Mr. Turner took a reading-glass and examined first one writing and then the other.

“These words appear to have been written by the same hand,” he said presently. “Lady Cohen’s writing was peculiar, and it is difficult to be mistaken on the point, though I am no expert. To free you from responsibility, with your consent I myself will open this letter,” and he slit the envelope at the top with an ivory paper-knife, and, drawing out its contents, he handed them to Leonard. They ran thus:

“My dearest Leonard,—For so I, who am no longer a wife, may call you without shame, seeing that you are in truth the dearest to my heart, whether you be still living, or dead like my husband and my child.

“The will which I am to sign to-morrow will prove to you if you are yet alive, as I believe to be the case, how deep is my anxiety that you should re-enter into possession of the ancestral home of which fortune has deprived you. It is with the greatest pleasure that I make you this bequest, and I can do so with a clear conscience, for my late husband has left everything at my absolute disposal—being himself without near relations—in the sad event which has occurred, of the death of his daughter, our only child.
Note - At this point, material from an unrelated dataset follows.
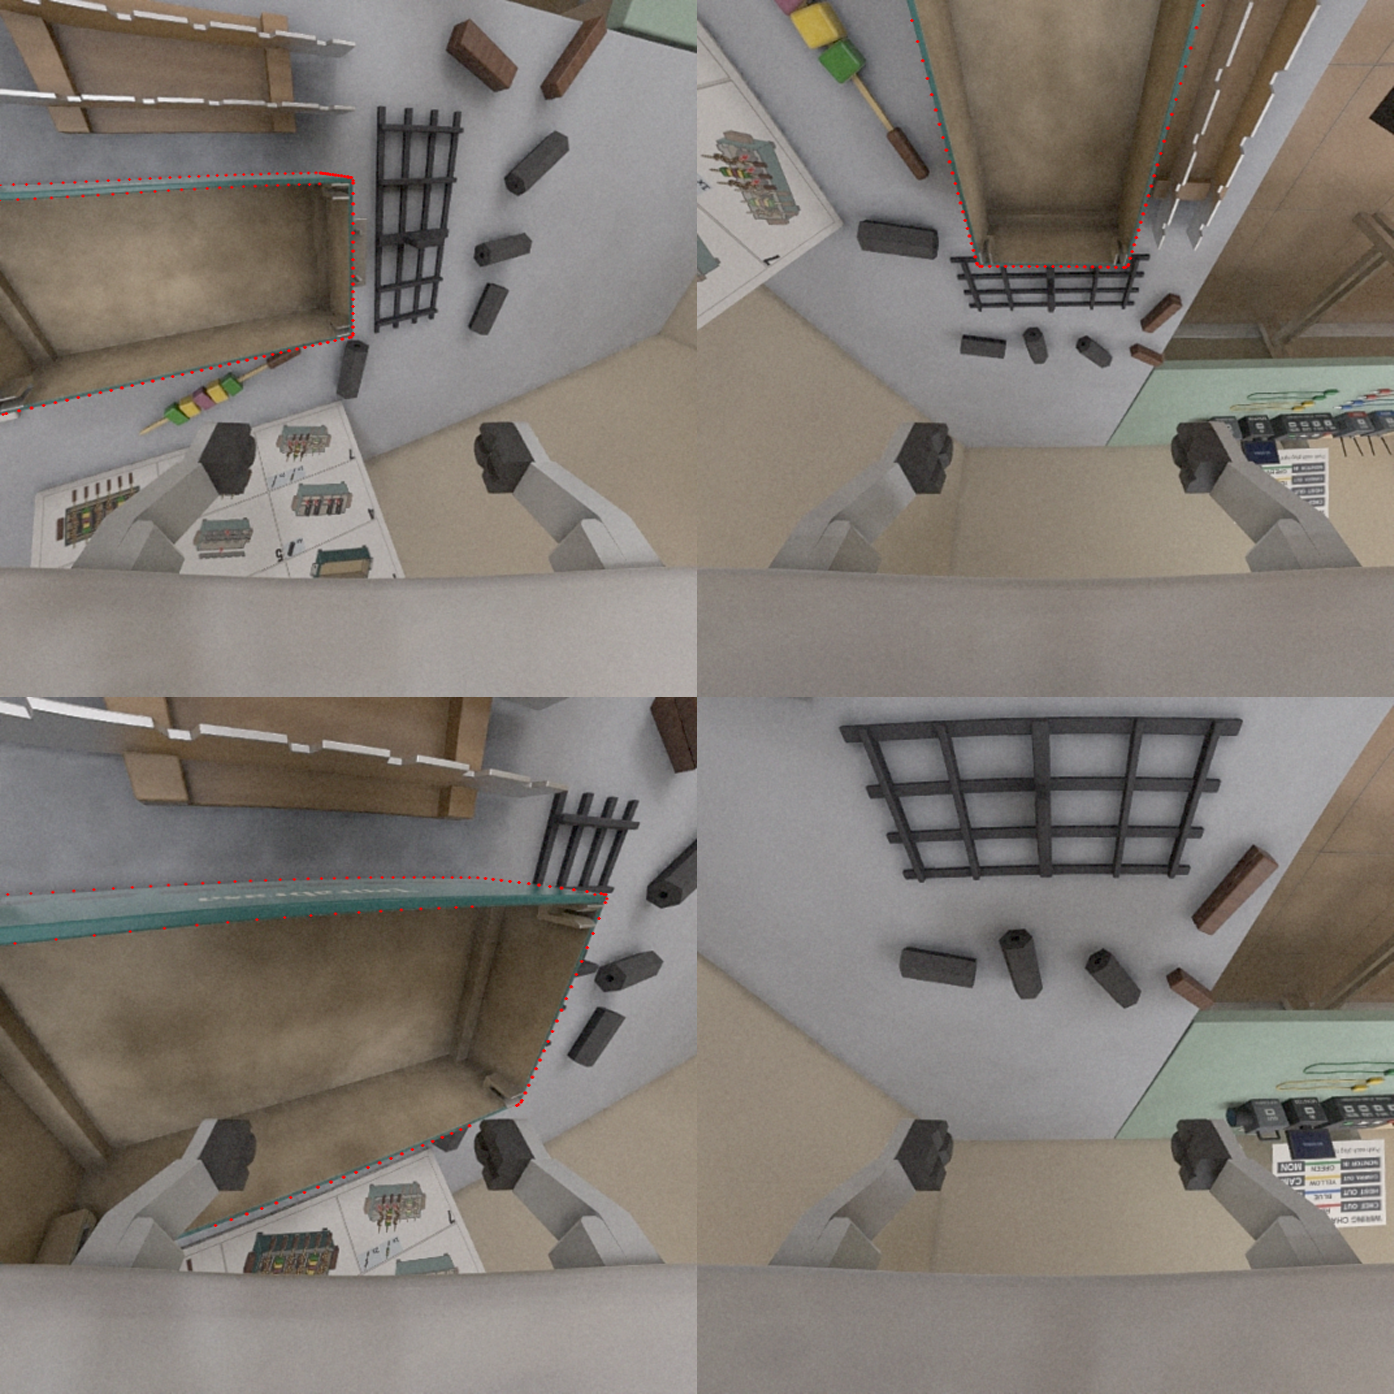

“May you live long enough to enjoy the lands and fortune which I am enabled thus to return to your family, and may your children and their descendants sit at Outram for many a generation to come!

“And now I will talk no more of this matter, for I have an explanation to make and a pardon to ask.

“It may well be, Leonard, that when your eyes fall upon these lines, you will have forgotten me—most deservedly—and have found some other woman to love you. No, as I set this down I feel that it is not true; you will never forget me altogether, Leonard—your first love—and no other woman will ever be quite the same to you as I have been; or, at least, so I believe in my foolishness and vanity.

“You will ask what explanation is possible after the way in which I have treated you, and the outrage that I have done to my own love. Such as it is, however, I offer it to you.

“I was driven into this marriage, Leonard, by my late father, who could be very cruel when he chose. To admit this is, as I know, a proof of weakness. So be it, I have never concealed from myself that I am weak. Yet, believe me, I struggled while I could; I wrote to you even, but they intercepted my letter; and I told all the truth to Mr. Cohen, but he was self-willed and passionate, and would take no heed of my pleading. So I married him, Leonard, and was fairly happy with him, for he was kindness itself to me, but from that hour I began to die.

“And now more than six years have passed since the night of our parting in the snow, and the end is at hand, for I am really dying. It has pleased God to take my little daughter, and this last shock proved more than I can bear, and so I go to join her and to wait with her till such time as I shall once more see your unforgotten face.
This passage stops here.